My native gcc says, that its triplet is the following.

> gcc -dumpmachine
x86_64-suse-linux

Where cpu-vendor-os are correspondingly x86_64, suse, linux. The latter means that glibs is in use(?). When I am doing cross-compiling busybux-based system the compiler triplet is something like avr32-linux-uclibc, where os is 'linux-uclibc', meaning that uclibc is used.

The difference between 'linux-glibc' and 'linux-uclibc' is (AFAIU) in collect2 behavior and libgcc.a content. Either glibc or uclibs are silently linked to the target binary.

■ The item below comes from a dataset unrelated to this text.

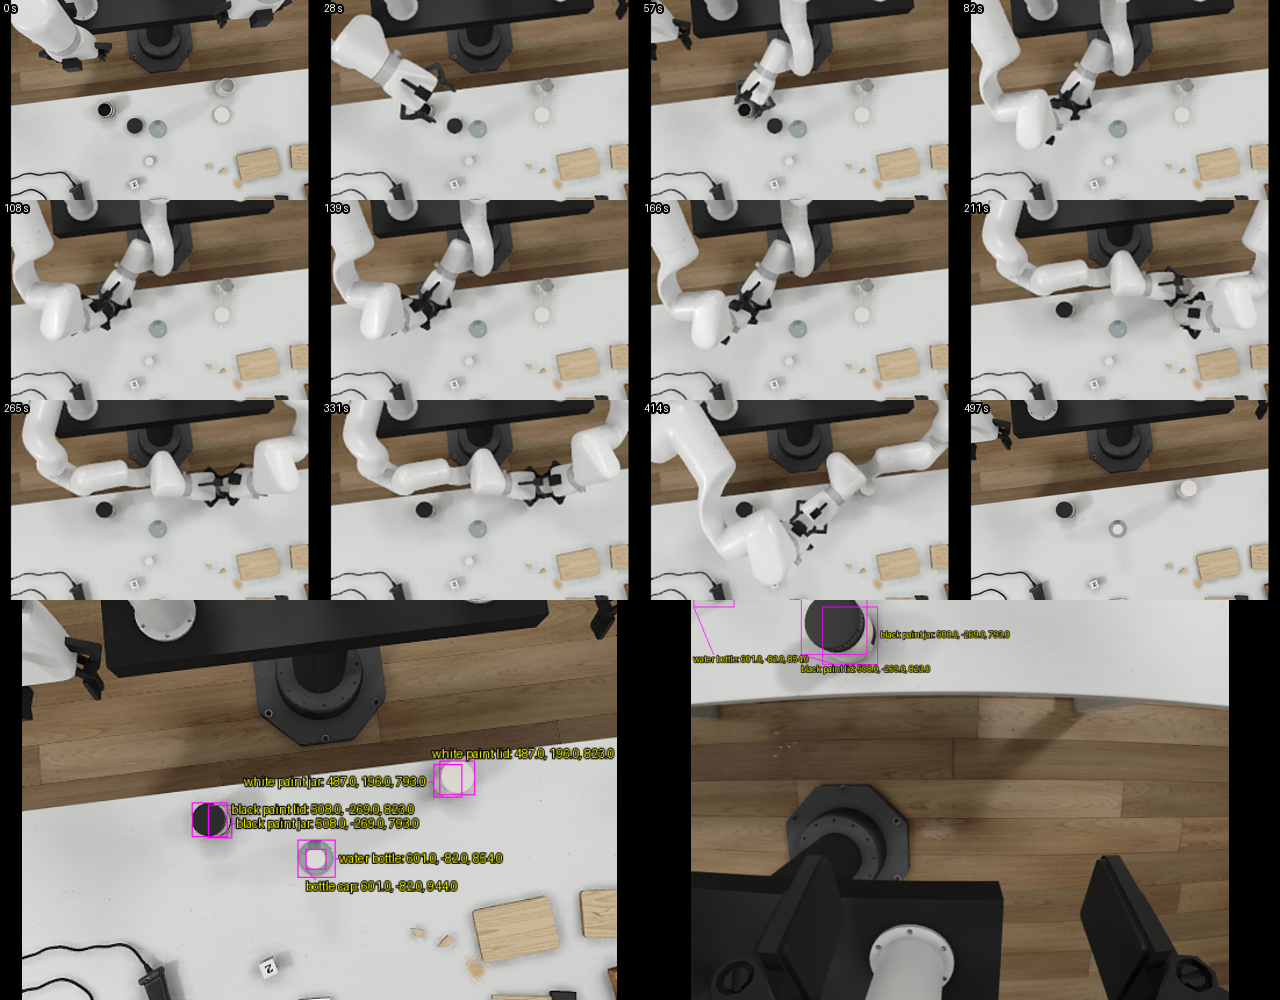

The questions is that how is the linux kernel been compiled by the same compilers? As soon as the kernel runs on bare-metal it must not been linked with any kind of user-space libc, and should use appropriate libgcc.a

1
clinuxgcclinux-toolchain
Some compilers use a quadruplet. The form is architechure-vendor-os-library. But even this is not sufficient as FPU, object format and other conventions may apply. At the root, gcc just supports a prefix that is free form. People come up with names and there is no unifying body to make them unique. -dumpspecs, etc can be used to help identify the compiler.artless noise

1 Answers

3
votes

gcc has all kind of options to control how it works. Here's a few relevant ones:

  • -nostdlib to omit linking to the standard libraries and startup code
  • -nostdinc to omit searching for header files in the standard locations.
  • -ffreestanding to compile for a freestanding environment (such as a kernel)

You also do not need to use gcc for linking. You can invoke the linker directly, supply it with your own linker map, startup object code, and anything else you need.

The linux kernel build seems, for arbitrary reasons not to use -ffreestanding , it does control the linking stage though, and ensures the kernel gets linked without pulling in any userspace code.